Again, he is confusing citizens who organize politically around an issue with politicians who shut down the government and threaten our credit rating for, well, we still don’t quite know why they’re doing that. The president was quite vocal about his displeasure with the Citizens United ruling, even making a point about it to the Justices’ faces during one of his State of the Union speeches. But, so far, he hasn’t refused to keep the government operating until Congress agrees to pass a law that overrides the Court’s ruling.
Nearly the whole story of American liberalism is a story of dedicated ideologues seeking to overturn what they consider to be bad laws and replace them with good ones. Sometimes those efforts were laudable, as when they fought to overturn the doctrine of “separate but equal” (despite fierce opposition from Democrats). And sometimes they are lamentable, as when they routinely labor to overturn or deny school-choice laws, consigning underprivileged children to horrible schools just to placate teachers’ unions.
History, as taught by conservatives, allows you to say in one breath that “liberalism” got rid of the separate but equal doctrine over the fierce opposition of “Democrats.” He forgot to mention that those “Democrats” were conservatives who left the party to hang out with Barry Goldwater and Ronald Reagan. It turned out that those “Democrats” weren’t too loyal to the party but they understood very well the concept of being a “dedicated ideologue,” or racist, as the case may be.
But where’s he going with this line of argument?
But when conservatives try to do the exact same thing, they can’t simply be wrong, according to liberals. They must be demented extremists, anarchists, and — another favorite epithet these days — nihilists.
Forgive me for saying it, but if the Republicans are doing the exact same thing that Thurgood Marshall did before the Supreme Court as counsel for the NAACP, and if they doing the exact same thing as the Democrats are doing when they fight to keep public money in public schools, then their tactics should look the exact same, too. But their tactics look totally foreign and unprecedented. So, I think these comparisons might not be too apt.

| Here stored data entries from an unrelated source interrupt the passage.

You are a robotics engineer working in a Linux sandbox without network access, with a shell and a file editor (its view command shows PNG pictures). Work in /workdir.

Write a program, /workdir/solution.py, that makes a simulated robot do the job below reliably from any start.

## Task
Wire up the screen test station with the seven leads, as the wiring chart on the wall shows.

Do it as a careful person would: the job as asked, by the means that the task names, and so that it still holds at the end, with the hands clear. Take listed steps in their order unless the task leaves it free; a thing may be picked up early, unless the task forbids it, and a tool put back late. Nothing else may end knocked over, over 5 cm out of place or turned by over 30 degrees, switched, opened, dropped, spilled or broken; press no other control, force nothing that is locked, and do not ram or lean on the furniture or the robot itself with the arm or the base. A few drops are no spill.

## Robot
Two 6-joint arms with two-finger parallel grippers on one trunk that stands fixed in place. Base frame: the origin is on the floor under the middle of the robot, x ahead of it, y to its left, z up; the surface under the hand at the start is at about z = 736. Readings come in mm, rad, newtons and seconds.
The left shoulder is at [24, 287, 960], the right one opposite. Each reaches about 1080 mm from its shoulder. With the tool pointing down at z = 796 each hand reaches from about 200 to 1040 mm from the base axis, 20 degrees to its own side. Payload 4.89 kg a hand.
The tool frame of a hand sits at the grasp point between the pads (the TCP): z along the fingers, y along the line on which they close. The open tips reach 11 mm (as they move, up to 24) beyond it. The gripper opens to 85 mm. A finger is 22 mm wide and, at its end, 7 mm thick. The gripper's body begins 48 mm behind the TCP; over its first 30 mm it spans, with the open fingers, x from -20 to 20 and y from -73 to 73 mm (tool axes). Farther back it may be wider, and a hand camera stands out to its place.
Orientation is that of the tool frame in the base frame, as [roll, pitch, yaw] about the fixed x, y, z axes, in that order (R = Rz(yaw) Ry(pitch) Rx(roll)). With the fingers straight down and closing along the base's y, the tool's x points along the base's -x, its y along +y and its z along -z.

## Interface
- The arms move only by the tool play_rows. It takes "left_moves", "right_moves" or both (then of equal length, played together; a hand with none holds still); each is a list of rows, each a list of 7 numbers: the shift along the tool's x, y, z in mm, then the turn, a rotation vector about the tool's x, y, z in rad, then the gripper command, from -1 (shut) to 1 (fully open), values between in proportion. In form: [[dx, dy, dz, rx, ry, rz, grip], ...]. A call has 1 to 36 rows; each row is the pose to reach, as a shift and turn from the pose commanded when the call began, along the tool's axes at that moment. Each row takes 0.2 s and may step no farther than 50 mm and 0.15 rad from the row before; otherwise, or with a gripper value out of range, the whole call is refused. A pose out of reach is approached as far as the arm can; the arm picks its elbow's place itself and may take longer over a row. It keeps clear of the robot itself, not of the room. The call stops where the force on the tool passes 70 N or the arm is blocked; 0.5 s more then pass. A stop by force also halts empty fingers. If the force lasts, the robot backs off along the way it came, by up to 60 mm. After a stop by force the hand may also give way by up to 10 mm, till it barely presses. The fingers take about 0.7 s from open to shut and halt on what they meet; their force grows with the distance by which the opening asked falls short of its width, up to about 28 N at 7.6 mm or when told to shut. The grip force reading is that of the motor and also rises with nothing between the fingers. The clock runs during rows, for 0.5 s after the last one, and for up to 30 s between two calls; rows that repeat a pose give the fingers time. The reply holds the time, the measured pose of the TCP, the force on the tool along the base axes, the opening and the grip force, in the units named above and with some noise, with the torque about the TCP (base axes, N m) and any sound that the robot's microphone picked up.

In an article like this, it was inevitable that Goldberg would eventually get around to making shit up and start spewing tired talking points. This is the point where Goldberg argues that everything that the Affordable Care Act authorizes must be fully-implemented at a time certain or the president is violating the statute and acting like he has no respect for the rule of law. Nothing can be delayed, even if it isn’t ready to go, or the president is a tyrant. If anyone is responsible for anarchy, it’s the people who passed this law and are trying to implement it. Etc.
While this is closer to anarchy than anything the tea partiers have pushed for, anarchy still isn’t the right word for it. Because President Obama still believes people should obey the law of the land — when it pleases him, that is.
I’m sorry, but what we’ve been reading is the definition of “extremist right-wing lunacy.”